Si aujourd'hui, aucune contamination n'est à signaler, "les poissons souffrent énormément" rappelle Jean-Baptiste Rousset. "Cela coule directement dans le ruisseau. Les micro-polluants vont se tasser au fond de l'eau et tuer tous les micro-organismes mangés par les poissons. C'est un gros problème".

Le garde-pêche local, "vraiment triste par rapport à cette situation", déplore également la mauvaise odeur qui se dégage des lieux, bien après les jours de pluie. "Ça pue, c'est moche. Les pêcheurs et les promeneurs voient ça. C'est choquant".

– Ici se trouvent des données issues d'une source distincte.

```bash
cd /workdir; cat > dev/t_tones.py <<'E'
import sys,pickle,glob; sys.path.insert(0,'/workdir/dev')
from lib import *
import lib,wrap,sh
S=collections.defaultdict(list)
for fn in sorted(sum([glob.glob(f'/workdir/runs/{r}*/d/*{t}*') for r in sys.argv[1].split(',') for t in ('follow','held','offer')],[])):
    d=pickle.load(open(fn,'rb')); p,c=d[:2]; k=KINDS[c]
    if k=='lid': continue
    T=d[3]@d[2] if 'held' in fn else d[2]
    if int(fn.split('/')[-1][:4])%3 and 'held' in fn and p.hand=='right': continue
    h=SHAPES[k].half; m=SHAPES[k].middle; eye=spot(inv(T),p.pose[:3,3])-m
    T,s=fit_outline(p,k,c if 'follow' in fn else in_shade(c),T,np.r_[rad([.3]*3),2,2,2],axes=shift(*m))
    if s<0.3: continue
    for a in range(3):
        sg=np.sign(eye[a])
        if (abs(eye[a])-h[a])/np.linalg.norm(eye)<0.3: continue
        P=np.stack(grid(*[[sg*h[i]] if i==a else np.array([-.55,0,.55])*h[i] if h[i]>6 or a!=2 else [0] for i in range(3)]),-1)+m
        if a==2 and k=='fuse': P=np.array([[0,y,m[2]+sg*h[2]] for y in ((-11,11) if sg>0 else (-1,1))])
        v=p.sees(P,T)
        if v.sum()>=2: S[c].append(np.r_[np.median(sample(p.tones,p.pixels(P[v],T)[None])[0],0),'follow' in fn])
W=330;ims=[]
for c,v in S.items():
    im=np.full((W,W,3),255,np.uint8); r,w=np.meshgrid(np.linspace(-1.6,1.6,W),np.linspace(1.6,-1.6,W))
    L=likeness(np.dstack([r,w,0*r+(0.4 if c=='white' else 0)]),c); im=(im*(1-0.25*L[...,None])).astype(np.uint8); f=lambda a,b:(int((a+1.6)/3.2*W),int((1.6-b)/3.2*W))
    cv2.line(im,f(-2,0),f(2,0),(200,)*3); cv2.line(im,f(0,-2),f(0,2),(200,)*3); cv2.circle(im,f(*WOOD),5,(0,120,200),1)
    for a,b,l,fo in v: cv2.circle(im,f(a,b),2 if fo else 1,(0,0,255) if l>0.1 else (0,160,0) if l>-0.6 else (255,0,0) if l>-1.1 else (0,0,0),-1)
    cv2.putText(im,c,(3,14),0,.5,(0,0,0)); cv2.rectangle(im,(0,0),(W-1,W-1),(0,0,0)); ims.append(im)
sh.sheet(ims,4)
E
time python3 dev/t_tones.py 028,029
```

Des changements sont-ils prévus dans les mois à venir ? L'association SOS-Loue Rivières Comtoises a proposé la construction de zones tampons, ou un "bassin d'orage", une petite lagune pensée pour "recevoir les excréments pour ne pas qu'ils aillent polluer directement l'eau" souligne Manon Silvant.

Une idée réalisable ? Contactée par France 3 Franche-Comté, la Communauté de communes du Grand Pontarlier, l'institution décisionnaire dans ce dossier, assure s'être saisie du dossier. 

Il existe encore des réseaux unitaires (quartier du Frambourg et de La Tuilerie). Des campagnes de diagnostic des réseaux d'assainissement par inspection télévisée et inspection pédestre ont été réalisées sur les deux quartiers cités ci-avant. Des travaux ont été exécutés sur le secteur de la Gauffre en 2023 et des travaux sont programmés à court terme dans ces mêmes quartiers pour passer en séparatif et résorber les dysfonctionnements. 

Communauté de communes du Grand Pontarlier

Le maire de La Cluse-et-Mijoux, Yves Louvrier, promet, lui qu'une décision sera prise en 2024. Et le temps presse. Avec le dérèglement climatique, les violents épisodes pluvieux se multiplient. Au risque d'accentuer encore un peu ce phénomène polluant.